The risks of surgery include:
- Red eye and bruising
- Post-operative inflammation (controlled with steroid eyedrops)
- Post-operative low pressure OR high pressure (checked on Day 1 after surgery)
- Cataract (if cataract surgery has not been done before, and is not undertaken at time of surgery)
- Allergies to eyedrops or antiseptic used in surgery
Rare but potentially sight-threatening risks of surgery include:
- Infection
- Retinal Detachment
- Recurrent or worsening bleeding in or around the eye
Vision will be expected to be poorer than normal with gas in the eye after surgery - however if patients experience severe pain especially with increasing red eye, or sudden loss of vision on returning home or in the weeks following surgery they should contact the study team to be seen as soon as possible.
The main risk of the clot-busting medication TPA when used for heart attacks or strokes is increased risk of bleeding from any wound or injury - however as the volume given for the TIGER study is very small, and only used under the retina, it is unlikely patients will experience this risk.

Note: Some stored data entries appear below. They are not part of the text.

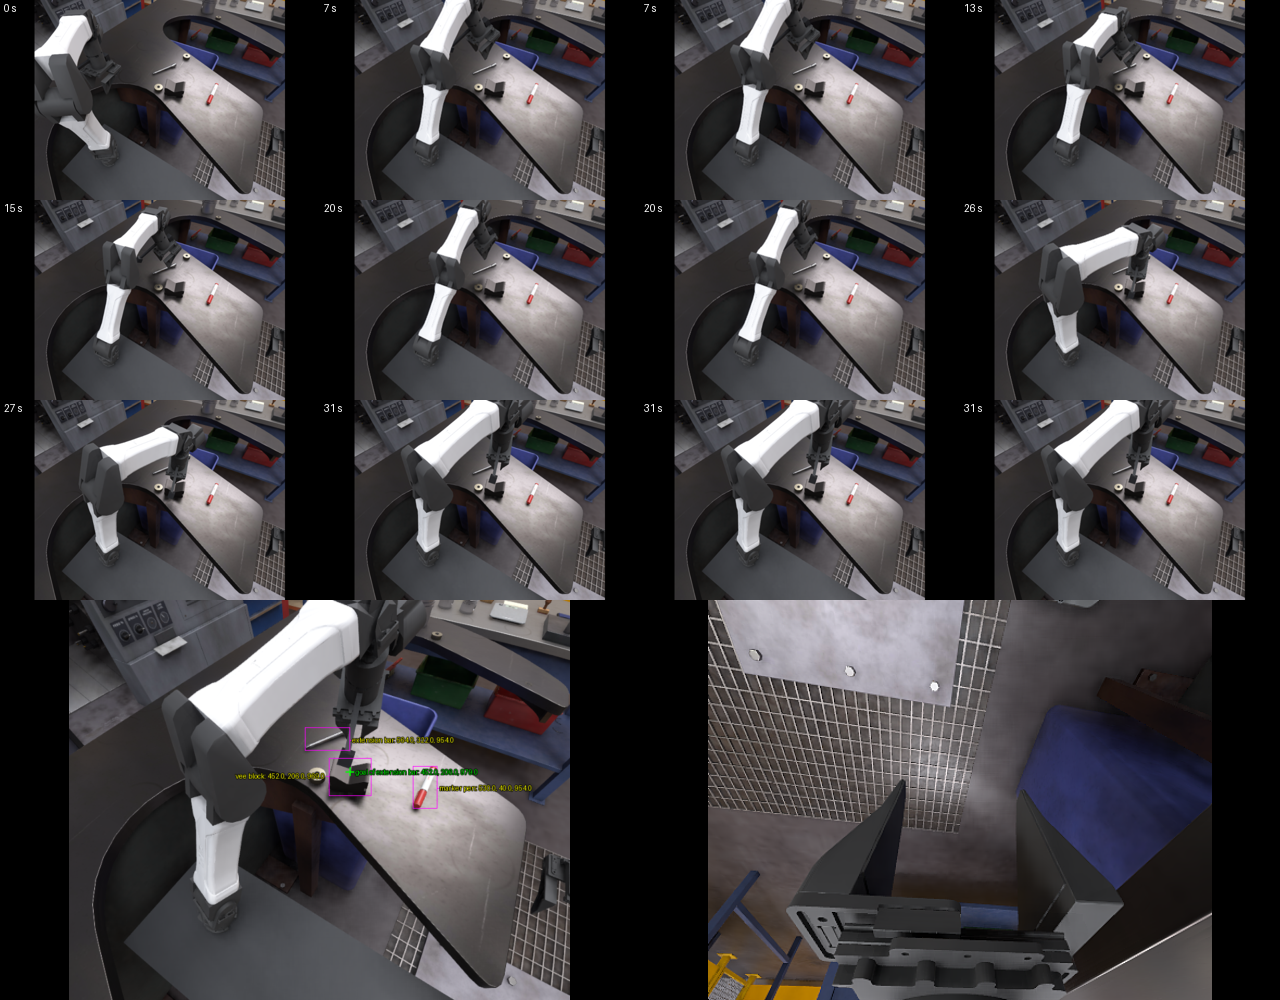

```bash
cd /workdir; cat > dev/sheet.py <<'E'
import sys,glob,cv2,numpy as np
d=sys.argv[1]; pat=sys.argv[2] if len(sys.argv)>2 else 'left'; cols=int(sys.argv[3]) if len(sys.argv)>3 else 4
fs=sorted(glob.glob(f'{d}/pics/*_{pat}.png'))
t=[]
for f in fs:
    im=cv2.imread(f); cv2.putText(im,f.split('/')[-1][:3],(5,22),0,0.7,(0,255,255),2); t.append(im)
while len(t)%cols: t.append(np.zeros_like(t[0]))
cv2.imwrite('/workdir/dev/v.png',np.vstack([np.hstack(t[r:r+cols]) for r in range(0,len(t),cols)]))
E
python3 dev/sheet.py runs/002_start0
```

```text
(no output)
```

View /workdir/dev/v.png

The risks of Eylea® treatment are well recognised, and include:
- Red eye and bruising
- Inflammation
- High Pressure
- Retinal Detachment (very rare)
- Infection (very rare)
As with surgery, if patients experience severe pain especially with increasing red eye, or sudden loss of vision on returning home or in the weeks following any injection they should contact the study team to be seen as soon as possible.
How can I be referred / Refer a patient?
If you or a relative has a SMH of 15 days or shorter onset, you or your primary doctor/ophthalmologist can refer you to the nearest recruiting site.

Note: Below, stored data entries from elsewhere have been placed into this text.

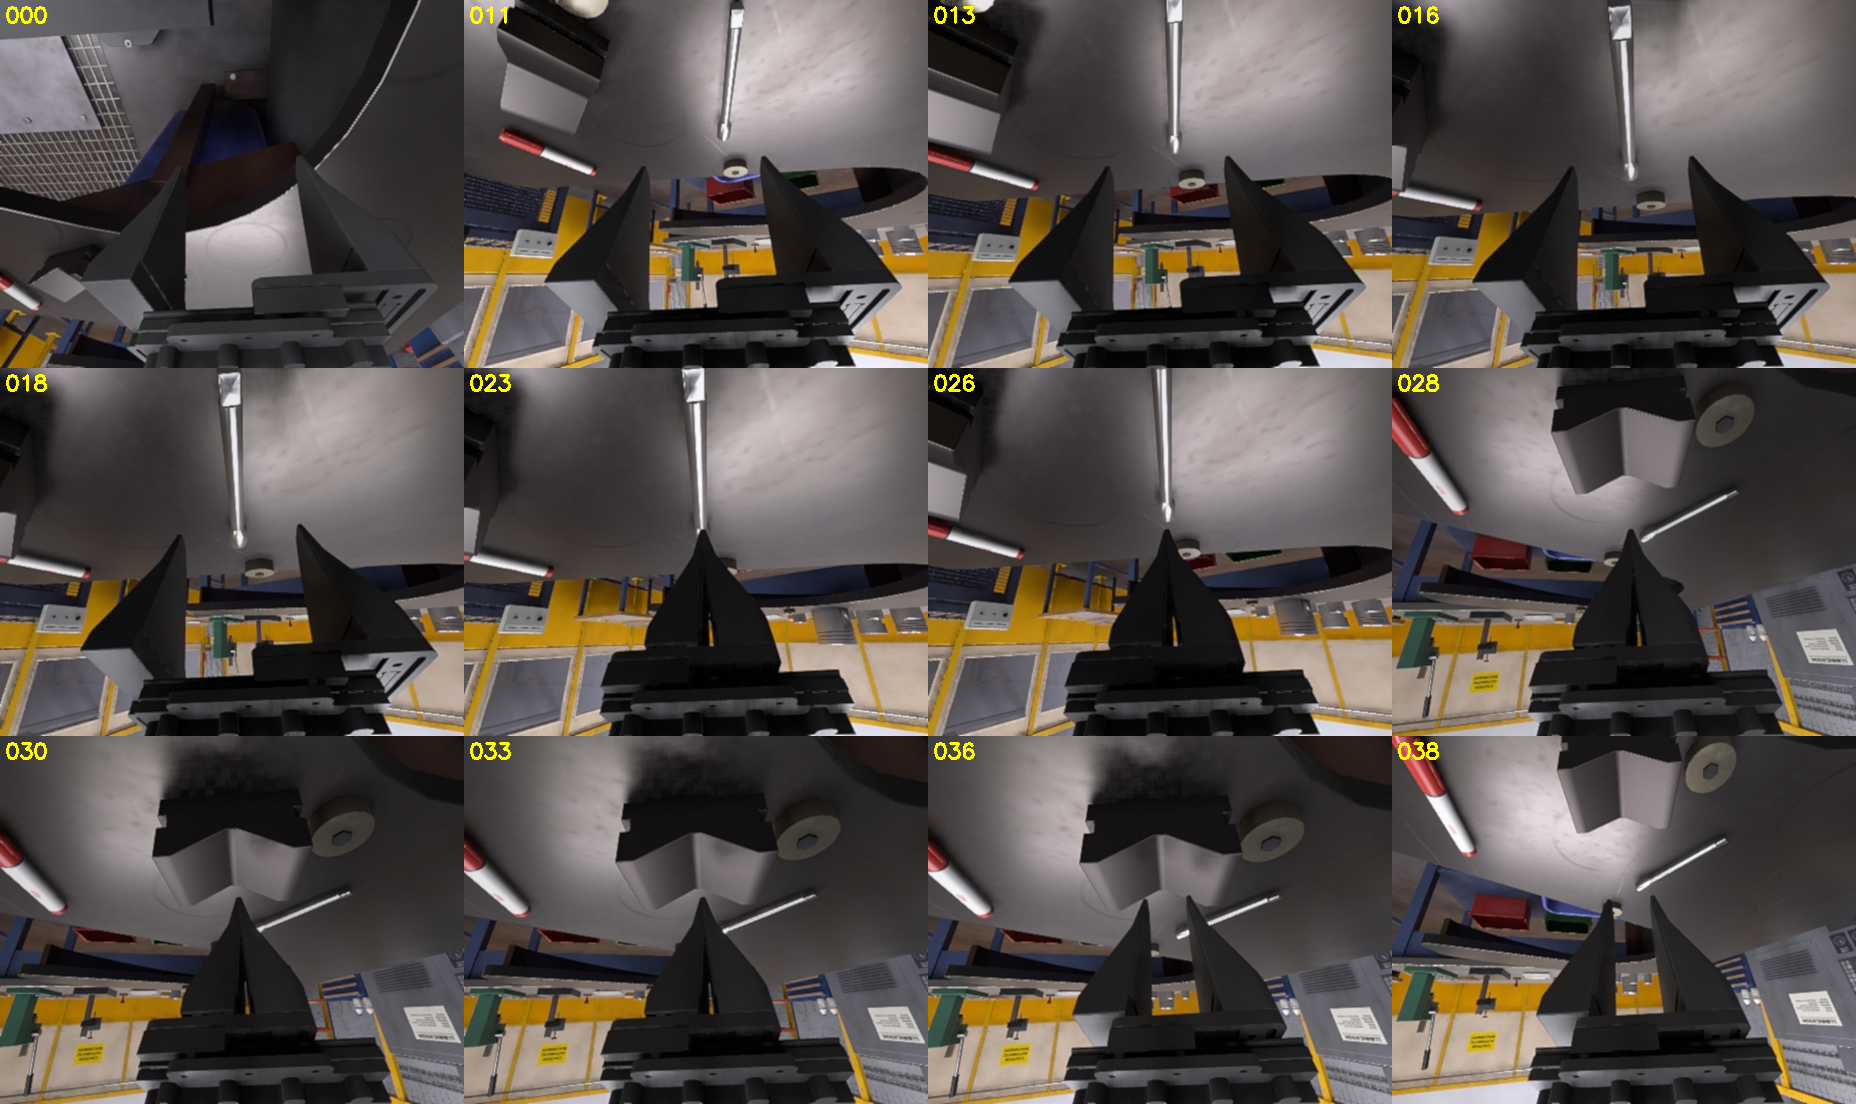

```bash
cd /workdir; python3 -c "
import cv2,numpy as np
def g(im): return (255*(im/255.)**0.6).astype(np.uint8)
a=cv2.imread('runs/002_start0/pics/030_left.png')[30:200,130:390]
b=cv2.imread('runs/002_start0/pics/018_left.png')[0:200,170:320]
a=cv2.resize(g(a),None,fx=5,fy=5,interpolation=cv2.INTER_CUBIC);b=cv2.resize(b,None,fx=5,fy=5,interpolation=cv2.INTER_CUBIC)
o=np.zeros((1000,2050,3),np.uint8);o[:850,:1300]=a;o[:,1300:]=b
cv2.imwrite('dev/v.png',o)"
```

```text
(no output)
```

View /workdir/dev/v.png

If you have a patient you would like to refer for the TIGER Study please see which nearby sites may be recruiting (study-sites). Key inclusion criteria are as follows:
- Aged 50 and above
- Submacular haemorrhage secondary to AMD (with or without previous treatment) of 15 days or fewer onset (to the nearest estimation)
- Vision between count fingers (CF) and Early Treatment of Diabetic Retinopathy (ETDRS) visual acuity of 70 letters (~20/40 or ~6/12 Snellen)
Irrespective of the treatment delivered, timely assessment and treatment of SMH is key to prevent any permanent vision loss. To be included on the TIGER Study surgery must be delivered at a maximum of 18 days from SMH onset (7 days from screening if onset is unknown).